Does a low RHODL ratio mean Bitcoin will go up immediately?

Not necessarily. In 2015, BTC spent several months consolidating after the RHODL ratio peaked before the sustained uptrend began. In 2022, the recovery started within weeks of the signal. The ratio identifies the type of market structure present (accumulation vs. distribution) rather than providing a specific timing trigger for entries.

Where can I track the RHODL ratio myself?

Glassnode offers the RHODL ratio on its free and paid dashboards.
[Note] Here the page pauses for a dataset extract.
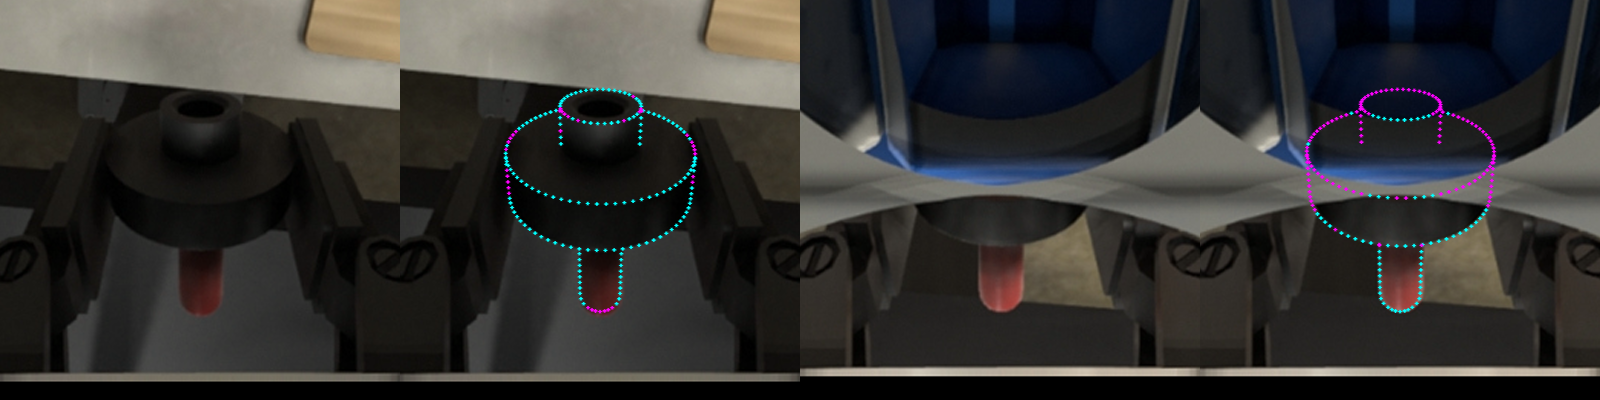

Bitcoin Magazine Pro and CoinGlass also display the metric with historical overlays that make it easy to compare current readings against previous cycle bottoms.

Bottom Line

The RHODL ratio at 4.5 is telling you one thing clearly. The speculative capital that drives blow-off tops has been flushed from the market, and what remains is a holder base with conviction and cost bases well below current prices. That exact configuration has appeared twice before, and both times preceded the most profitable periods in Bitcoin's history.

The forward-looking question is not about the signal's validity but about the macro conditions that will determine if the pattern plays out. If equities stabilize, the Fed begins cutting in Q3-Q4 2026, and the $230 billion in sidelined stablecoin capital starts rotating back into BTC, the setup aligns with a recovery that could accelerate through the back half of the year. If equities break down and forced institutional selling overrides on-chain fundamentals, the signal gets delayed but not necessarily invalidated. Watch for sustained ETF inflows and a flip back to positive perpetual funding as the confirmation triggers that the bottom-formation process is transitioning into the early stages of a new uptrend.

 
 

This article is for informational purposes only and does not constitute financial or investment advice. Cryptocurrency trading involves substantial risk. Always conduct your own research before making trading decisions.